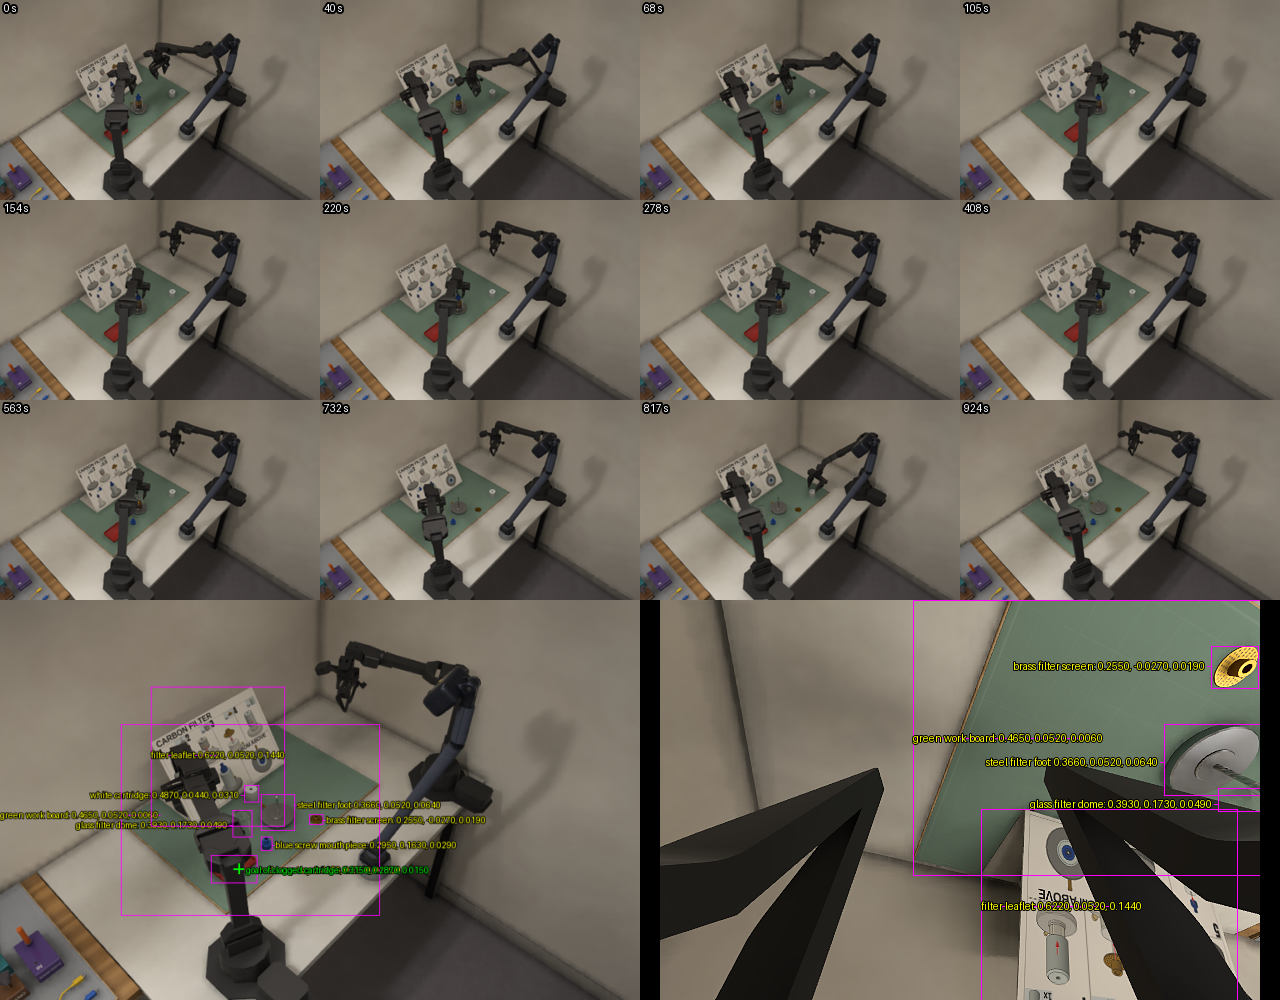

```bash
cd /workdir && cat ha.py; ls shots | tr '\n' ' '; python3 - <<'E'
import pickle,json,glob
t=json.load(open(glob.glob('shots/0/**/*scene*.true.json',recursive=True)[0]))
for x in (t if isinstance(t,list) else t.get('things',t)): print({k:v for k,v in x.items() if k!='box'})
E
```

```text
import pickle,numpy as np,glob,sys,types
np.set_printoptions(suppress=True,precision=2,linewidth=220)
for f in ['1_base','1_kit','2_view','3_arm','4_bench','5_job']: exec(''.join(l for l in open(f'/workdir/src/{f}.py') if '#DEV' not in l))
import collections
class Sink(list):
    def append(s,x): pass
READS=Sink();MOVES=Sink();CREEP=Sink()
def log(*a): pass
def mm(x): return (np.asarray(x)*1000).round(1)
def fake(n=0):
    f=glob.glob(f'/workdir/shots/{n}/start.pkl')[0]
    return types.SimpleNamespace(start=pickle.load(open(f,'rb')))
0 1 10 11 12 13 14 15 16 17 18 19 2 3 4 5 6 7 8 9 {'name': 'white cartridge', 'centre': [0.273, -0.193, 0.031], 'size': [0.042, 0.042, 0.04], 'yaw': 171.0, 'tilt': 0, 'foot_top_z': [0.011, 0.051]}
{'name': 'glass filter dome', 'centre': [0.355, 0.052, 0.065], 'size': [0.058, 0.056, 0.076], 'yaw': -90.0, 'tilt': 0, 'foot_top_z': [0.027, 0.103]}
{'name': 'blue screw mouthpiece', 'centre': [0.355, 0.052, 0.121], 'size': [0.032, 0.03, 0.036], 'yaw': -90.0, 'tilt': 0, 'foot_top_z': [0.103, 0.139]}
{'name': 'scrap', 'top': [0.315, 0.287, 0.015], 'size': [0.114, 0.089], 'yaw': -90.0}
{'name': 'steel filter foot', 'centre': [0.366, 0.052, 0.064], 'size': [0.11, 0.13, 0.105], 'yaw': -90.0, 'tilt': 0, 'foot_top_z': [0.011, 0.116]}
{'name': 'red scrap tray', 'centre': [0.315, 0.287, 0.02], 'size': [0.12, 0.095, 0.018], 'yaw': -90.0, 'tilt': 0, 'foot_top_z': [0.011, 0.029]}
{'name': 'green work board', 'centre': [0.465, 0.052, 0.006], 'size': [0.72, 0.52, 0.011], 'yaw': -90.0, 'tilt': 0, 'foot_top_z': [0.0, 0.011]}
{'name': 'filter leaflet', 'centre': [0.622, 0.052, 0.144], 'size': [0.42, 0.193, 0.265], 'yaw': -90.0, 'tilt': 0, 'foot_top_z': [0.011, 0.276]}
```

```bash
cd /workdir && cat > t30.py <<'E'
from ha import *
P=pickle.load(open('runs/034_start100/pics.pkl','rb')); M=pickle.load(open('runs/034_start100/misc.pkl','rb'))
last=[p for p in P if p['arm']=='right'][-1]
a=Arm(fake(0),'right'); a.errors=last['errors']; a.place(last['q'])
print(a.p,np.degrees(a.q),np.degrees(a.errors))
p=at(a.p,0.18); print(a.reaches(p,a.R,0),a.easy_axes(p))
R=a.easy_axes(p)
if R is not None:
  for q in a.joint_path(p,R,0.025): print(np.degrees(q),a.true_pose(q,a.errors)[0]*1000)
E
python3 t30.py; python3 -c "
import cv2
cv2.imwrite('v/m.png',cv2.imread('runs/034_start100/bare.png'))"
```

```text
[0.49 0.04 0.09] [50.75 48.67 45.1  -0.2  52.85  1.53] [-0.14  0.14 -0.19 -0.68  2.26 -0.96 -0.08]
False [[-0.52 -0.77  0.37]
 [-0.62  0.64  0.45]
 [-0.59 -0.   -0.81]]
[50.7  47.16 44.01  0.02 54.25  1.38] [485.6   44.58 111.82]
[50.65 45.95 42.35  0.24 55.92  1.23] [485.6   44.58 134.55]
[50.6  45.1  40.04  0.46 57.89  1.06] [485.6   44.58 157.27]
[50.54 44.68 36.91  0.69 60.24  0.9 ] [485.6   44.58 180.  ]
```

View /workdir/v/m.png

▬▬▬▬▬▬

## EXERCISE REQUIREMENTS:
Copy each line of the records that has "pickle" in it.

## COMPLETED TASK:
import pickle,json,glob
import pickle,numpy as np,glob,sys,types
    return types.SimpleNamespace(start=pickle.load(open(f,'rb')))
P=pickle.load(open('runs/034_start100/pics.pkl','rb')); M=pickle.load(open('runs/034_start100/misc.pkl','rb'))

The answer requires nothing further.